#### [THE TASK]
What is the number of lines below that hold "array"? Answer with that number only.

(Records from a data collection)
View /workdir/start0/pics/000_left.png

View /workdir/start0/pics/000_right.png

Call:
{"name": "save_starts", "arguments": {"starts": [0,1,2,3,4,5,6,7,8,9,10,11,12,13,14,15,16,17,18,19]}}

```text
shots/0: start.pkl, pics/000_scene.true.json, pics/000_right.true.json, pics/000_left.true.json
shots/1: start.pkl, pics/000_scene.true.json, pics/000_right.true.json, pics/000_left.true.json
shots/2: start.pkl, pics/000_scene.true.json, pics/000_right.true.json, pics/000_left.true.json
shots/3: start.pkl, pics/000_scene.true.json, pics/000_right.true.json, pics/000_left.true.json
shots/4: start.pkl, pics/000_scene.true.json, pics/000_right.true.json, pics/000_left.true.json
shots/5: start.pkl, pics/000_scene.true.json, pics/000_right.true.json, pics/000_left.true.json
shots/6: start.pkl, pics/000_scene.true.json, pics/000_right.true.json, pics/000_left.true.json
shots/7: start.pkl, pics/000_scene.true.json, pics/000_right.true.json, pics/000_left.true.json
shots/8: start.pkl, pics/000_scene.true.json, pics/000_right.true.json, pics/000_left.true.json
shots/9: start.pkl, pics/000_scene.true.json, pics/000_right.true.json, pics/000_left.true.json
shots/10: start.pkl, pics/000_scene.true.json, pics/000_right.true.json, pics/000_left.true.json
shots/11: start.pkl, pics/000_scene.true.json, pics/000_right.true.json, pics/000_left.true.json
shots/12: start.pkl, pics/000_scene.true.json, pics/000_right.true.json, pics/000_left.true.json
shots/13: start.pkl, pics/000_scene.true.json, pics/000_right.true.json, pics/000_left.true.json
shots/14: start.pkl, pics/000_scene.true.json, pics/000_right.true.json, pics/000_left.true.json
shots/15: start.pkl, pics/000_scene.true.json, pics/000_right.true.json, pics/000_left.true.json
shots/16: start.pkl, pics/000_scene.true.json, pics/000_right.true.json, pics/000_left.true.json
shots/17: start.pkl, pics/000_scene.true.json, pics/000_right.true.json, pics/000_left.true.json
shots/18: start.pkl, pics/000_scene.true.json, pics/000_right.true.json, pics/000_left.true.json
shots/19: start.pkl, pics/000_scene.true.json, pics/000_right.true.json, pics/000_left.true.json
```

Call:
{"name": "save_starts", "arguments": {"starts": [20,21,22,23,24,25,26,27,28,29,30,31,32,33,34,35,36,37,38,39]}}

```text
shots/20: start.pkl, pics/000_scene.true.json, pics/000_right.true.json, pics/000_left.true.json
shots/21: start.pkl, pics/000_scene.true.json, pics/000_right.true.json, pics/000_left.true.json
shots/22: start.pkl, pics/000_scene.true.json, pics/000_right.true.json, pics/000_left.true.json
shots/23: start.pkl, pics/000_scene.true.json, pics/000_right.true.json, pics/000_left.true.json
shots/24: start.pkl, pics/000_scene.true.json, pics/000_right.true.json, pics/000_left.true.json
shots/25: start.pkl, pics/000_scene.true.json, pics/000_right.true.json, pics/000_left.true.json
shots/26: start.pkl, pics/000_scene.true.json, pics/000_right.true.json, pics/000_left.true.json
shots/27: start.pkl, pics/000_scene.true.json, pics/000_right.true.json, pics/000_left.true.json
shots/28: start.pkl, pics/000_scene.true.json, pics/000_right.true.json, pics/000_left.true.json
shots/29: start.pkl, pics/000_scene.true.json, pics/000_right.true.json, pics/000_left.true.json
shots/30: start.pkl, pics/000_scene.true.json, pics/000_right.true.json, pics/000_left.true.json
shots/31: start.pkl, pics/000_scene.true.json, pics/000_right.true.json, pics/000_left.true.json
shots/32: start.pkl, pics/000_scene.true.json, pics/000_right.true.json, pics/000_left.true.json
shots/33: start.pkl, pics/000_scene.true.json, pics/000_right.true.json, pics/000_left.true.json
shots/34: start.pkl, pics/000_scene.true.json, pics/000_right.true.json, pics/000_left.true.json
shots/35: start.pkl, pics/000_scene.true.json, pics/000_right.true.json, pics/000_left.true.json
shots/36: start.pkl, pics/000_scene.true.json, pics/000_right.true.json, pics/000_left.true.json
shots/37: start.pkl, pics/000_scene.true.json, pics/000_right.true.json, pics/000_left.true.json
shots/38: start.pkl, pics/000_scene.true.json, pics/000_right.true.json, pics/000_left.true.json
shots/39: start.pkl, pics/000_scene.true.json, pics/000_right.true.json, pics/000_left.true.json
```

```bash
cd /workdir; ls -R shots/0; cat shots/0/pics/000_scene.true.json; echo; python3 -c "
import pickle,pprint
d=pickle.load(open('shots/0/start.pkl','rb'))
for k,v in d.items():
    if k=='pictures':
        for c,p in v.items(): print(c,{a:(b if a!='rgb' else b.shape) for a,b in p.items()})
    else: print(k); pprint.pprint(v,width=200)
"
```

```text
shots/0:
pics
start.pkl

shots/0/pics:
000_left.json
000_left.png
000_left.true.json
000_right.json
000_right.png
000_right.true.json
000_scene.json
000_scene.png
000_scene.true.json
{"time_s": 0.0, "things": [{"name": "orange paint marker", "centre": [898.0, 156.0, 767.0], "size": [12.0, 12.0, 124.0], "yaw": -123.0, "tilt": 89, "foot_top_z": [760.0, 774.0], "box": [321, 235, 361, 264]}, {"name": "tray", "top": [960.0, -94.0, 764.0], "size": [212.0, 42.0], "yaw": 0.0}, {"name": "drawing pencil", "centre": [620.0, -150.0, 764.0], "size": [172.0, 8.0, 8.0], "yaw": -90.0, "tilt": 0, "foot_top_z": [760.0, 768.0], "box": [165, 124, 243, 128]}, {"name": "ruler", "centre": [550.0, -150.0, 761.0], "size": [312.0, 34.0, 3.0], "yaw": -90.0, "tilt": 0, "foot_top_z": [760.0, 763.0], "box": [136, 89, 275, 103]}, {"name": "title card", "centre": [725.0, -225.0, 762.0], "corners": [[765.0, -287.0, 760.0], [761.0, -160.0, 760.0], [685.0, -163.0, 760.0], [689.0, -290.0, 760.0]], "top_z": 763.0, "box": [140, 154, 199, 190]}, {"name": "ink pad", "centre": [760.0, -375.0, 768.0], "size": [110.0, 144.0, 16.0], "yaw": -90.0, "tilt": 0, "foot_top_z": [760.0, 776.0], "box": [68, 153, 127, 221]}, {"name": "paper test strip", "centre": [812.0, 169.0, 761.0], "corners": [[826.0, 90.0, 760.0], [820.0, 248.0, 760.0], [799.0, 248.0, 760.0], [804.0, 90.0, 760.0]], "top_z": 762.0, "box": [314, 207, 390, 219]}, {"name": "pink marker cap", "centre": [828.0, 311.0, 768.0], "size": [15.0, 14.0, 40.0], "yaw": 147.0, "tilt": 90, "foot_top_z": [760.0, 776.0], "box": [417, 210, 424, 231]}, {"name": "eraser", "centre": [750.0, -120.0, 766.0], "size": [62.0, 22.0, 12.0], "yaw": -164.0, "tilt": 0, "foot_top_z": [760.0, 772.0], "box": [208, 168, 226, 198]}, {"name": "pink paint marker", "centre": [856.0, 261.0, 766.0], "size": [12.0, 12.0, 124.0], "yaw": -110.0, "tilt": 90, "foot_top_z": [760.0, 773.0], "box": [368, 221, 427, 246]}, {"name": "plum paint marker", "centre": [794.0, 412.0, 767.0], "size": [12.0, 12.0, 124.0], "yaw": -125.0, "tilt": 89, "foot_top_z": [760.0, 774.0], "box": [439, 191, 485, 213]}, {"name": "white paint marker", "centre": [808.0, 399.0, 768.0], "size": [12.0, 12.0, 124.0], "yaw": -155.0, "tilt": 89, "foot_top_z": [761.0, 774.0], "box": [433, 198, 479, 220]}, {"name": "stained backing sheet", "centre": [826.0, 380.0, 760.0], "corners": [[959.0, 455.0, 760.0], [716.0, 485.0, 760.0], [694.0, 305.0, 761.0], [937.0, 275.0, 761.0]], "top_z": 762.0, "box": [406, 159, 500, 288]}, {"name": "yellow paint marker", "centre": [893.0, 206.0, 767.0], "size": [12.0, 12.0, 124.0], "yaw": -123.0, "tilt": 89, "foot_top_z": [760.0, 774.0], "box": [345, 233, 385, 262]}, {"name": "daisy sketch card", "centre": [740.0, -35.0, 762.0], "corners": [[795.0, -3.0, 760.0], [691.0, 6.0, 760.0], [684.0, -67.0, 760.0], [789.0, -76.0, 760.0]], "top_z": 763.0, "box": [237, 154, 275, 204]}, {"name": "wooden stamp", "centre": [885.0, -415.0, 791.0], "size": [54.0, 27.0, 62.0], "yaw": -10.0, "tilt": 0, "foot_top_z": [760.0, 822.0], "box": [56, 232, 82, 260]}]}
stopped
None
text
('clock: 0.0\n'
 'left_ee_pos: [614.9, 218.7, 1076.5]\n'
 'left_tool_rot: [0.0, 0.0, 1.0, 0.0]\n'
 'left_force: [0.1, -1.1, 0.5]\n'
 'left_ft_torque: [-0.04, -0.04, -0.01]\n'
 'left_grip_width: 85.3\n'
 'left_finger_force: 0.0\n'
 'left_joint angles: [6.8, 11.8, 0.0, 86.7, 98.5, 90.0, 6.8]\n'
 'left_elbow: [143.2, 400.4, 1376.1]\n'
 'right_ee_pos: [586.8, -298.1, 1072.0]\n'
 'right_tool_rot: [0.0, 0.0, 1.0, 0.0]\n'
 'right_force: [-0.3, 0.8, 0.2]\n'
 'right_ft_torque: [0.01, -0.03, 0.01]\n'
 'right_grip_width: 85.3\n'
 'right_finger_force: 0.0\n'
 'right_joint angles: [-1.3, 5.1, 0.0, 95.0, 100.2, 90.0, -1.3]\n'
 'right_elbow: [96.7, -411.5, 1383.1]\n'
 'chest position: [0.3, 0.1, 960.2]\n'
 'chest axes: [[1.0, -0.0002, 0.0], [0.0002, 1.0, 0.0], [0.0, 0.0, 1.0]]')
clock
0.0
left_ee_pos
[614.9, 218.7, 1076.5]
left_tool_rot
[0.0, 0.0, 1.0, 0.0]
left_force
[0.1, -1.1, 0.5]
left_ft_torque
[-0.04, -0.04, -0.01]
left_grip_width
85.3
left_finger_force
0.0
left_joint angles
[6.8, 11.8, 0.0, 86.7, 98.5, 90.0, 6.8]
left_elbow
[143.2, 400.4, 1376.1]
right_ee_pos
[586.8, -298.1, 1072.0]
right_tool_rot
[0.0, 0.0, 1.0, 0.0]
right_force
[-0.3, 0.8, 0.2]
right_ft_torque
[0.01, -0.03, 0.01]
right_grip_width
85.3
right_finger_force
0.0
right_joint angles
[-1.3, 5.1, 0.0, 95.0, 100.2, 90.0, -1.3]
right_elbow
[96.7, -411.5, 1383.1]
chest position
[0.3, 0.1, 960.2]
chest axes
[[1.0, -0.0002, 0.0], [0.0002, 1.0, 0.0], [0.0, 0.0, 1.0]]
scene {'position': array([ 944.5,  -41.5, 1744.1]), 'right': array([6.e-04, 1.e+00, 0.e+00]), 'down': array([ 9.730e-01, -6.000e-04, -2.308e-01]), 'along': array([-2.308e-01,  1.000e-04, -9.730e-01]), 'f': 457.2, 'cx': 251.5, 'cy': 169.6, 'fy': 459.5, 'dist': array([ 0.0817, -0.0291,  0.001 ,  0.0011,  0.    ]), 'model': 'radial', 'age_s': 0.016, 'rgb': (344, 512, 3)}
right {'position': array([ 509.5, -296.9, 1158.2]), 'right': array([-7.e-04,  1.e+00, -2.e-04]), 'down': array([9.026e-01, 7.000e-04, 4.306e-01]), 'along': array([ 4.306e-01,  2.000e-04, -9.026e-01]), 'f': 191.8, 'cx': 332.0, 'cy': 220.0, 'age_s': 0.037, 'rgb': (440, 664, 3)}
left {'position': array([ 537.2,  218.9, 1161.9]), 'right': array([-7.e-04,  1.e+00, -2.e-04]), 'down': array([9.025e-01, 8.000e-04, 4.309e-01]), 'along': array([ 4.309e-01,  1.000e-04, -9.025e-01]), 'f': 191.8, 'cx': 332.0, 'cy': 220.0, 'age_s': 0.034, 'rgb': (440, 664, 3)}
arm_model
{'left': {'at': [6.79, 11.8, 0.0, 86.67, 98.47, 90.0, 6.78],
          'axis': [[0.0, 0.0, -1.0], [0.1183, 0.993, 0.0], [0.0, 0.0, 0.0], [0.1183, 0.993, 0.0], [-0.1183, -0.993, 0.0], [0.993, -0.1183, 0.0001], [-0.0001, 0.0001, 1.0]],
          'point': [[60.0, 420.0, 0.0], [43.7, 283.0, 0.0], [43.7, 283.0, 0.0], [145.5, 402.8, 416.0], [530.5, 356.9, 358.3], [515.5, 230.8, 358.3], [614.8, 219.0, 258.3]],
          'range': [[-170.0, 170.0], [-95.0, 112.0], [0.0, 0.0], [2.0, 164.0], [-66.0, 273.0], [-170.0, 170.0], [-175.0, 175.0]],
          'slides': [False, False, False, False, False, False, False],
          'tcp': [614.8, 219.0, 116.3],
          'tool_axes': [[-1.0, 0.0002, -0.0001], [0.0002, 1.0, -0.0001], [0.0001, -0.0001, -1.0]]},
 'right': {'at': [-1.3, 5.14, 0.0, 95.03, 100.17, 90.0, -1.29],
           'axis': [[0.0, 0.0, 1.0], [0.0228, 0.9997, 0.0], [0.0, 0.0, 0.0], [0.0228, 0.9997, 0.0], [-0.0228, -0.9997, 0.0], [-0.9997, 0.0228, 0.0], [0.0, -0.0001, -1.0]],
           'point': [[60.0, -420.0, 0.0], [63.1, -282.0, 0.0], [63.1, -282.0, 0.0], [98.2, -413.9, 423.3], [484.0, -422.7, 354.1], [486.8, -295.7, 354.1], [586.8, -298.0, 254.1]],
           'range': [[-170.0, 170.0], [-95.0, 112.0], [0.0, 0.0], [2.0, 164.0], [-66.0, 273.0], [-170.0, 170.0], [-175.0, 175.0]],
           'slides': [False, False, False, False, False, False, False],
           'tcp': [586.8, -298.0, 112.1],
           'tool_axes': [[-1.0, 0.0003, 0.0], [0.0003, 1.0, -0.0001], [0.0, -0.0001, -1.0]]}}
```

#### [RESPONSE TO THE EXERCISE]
3